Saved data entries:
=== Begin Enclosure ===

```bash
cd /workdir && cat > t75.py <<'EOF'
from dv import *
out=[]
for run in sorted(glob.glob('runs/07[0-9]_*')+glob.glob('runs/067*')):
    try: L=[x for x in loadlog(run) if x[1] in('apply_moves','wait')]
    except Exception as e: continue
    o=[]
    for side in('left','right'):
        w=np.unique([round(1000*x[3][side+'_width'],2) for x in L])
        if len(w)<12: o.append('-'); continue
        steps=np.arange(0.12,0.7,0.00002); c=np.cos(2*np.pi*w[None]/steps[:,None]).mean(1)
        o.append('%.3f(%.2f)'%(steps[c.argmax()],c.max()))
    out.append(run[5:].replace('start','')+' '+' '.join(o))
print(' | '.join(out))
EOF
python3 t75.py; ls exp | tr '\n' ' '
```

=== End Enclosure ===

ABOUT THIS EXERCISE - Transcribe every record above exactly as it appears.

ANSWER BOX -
```bash
cd /workdir && cat > t75.py <<'EOF'
from dv import *
out=[]
for run in sorted(glob.glob('runs/07[0-9]_*')+glob.glob('runs/067*')):
    try: L=[x for x in loadlog(run) if x[1] in('apply_moves','wait')]
    except Exception as e: continue
    o=[]
    for side in('left','right'):
        w=np.unique([round(1000*x[3][side+'_width'],2) for x in L])
        if len(w)<12: o.append('-'); continue
        steps=np.arange(0.12,0.7,0.00002); c=np.cos(2*np.pi*w[None]/steps[:,None]).mean(1)
        o.append('%.3f(%.2f)'%(steps[c.argmax()],c.max()))
    out.append(run[5:].replace('start','')+' '+' '.join(o))
print(' | '.join(out))
EOF
python3 t75.py; ls exp | tr '\n' ' '
```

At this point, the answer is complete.